RVC is consolidating around computational and experimental musculoskeletal research while maintaining applied veterinary capabilities in antimicrobial alternatives — expect future projects combining in silico bone modelling with translational veterinary medicine.

Collaboration profile

How they like to work

Role: active_partnerReach: European21 countries collaborated

RVC operates as a balanced player — coordinating 6 of 15 projects (40%) shows genuine leadership capacity, while their 9 participant roles demonstrate comfort in specialist contributor positions within larger consortia. With 104 unique partners across 21 countries, they maintain a broad European network rather than relying on a small circle of repeat collaborators. Their coordinated projects tend to be smaller and more focused (EUR 150K–250K, often MSCA or ERC), while they join larger RIA consortia as specialist partners, suggesting they lead niche research but contribute veterinary and biomechanical expertise to bigger multi-partner efforts.

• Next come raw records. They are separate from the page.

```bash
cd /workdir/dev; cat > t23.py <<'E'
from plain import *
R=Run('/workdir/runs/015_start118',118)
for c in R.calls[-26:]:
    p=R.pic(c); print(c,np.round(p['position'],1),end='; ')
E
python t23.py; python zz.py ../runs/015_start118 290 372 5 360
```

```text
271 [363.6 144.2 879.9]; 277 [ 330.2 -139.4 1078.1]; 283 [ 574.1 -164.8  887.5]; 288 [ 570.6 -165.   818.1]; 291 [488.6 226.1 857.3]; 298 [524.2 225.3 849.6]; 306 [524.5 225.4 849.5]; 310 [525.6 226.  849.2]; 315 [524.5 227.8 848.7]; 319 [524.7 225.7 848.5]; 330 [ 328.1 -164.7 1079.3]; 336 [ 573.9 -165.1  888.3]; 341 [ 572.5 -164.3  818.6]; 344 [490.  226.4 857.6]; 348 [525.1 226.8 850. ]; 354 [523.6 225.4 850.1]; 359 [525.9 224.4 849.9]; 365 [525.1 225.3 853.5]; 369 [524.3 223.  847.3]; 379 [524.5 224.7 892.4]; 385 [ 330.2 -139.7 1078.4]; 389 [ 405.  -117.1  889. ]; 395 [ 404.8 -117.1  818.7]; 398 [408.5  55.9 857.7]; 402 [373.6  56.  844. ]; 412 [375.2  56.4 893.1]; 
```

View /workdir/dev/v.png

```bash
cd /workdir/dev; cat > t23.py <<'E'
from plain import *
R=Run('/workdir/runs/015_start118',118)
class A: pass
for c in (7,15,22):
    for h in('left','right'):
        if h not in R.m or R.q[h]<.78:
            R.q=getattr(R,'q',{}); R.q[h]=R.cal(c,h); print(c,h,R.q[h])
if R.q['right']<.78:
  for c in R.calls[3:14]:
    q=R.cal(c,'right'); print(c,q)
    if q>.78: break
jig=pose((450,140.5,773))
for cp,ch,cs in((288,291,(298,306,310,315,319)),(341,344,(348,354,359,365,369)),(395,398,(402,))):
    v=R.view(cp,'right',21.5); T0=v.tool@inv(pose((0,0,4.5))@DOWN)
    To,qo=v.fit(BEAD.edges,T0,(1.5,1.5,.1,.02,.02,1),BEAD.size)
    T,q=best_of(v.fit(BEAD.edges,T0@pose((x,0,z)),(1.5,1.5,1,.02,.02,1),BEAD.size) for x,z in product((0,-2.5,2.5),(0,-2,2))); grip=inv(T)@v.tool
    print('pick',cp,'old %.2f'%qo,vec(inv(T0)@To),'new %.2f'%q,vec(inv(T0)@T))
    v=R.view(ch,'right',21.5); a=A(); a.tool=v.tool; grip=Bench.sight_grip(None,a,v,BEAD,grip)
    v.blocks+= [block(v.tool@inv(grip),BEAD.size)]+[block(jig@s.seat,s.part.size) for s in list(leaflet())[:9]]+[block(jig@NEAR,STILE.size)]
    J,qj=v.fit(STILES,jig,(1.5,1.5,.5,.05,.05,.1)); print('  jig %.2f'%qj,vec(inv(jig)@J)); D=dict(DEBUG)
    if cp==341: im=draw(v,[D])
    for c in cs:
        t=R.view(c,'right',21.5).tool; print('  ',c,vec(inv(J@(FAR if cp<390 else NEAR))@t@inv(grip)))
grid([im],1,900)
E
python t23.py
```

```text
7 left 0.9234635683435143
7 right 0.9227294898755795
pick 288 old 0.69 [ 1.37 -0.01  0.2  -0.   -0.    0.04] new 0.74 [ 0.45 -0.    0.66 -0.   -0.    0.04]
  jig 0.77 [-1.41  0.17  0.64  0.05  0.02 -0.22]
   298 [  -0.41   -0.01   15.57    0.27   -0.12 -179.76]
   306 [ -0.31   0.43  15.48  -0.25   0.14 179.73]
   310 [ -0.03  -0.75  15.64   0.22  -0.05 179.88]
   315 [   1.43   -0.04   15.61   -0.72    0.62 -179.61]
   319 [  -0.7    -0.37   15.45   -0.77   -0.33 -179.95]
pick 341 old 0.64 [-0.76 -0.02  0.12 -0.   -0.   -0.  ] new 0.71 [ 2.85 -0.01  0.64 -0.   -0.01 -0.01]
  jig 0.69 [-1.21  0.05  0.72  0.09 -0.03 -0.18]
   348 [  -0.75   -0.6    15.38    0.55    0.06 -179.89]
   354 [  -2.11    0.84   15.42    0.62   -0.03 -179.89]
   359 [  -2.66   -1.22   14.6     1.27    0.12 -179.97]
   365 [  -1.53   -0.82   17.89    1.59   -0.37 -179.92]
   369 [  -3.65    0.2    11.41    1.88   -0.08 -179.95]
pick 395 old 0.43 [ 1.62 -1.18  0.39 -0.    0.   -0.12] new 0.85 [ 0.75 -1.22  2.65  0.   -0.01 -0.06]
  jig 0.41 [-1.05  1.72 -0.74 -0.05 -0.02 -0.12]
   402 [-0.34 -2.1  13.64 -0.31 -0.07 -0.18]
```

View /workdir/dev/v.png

RVC has collaborated with 104 distinct partners across 21 countries, indicating a well-connected European network. As a London-based institution, they bridge UK veterinary expertise with continental European research consortia in both fundamental biology and applied animal health.

Why partner with them

What sets them apart

RVC occupies a rare intersection: they combine deep veterinary science with advanced computational biomechanics and evolutionary biology — very few institutions can offer animal models expertise alongside finite element analysis and in silico tissue modelling. Their evolutionary locomotion work (DAWNDINOS, TETRAPODBONES) is genuinely distinctive and provides unique comparative anatomy insights applicable to orthopaedic biomaterials and regenerative medicine. For consortium builders, RVC offers the credibility of the UK's leading veterinary institution with a research portfolio that extends well beyond clinical veterinary practice into translational biomedical science.

Notable projects

Highlights from their portfolio

  • DAWNDINOS
    Their largest project (EUR 2.5M ERC grant) testing locomotor superiority in early dinosaurs — a flagship example of RVC's unique strength in evolutionary biomechanics.
  • AVANT
    Addresses the critical challenge of antimicrobial resistance in livestock through bacteriophages, gut stabilizers, and feed strategies — high commercial and policy relevance running through 2025.
  • CarBon
    Bridges RVC's bone expertise with translational tissue engineering for osteoarthritis and bone defect treatment, combining experimental and computational (in silico) approaches.
Cross-sector capabilities
Food & agriculture (antimicrobial alternatives, livestock vaccines, animal production)Digital & computational science (in silico modelling, sensor fusion, navigation systems)Environment & biodiversity (evolutionary biology, wildlife tracking via AIRSCAN)Advanced materials (biomaterials for tissue engineering and bone repair)
Analysis note: Strong profile with 15 projects providing good coverage. Early-period keywords were empty in the source data, so evolution analysis relies on project titles and dates rather than keyword comparison. Several early projects lack keyword metadata, slightly limiting granularity of the temporal analysis.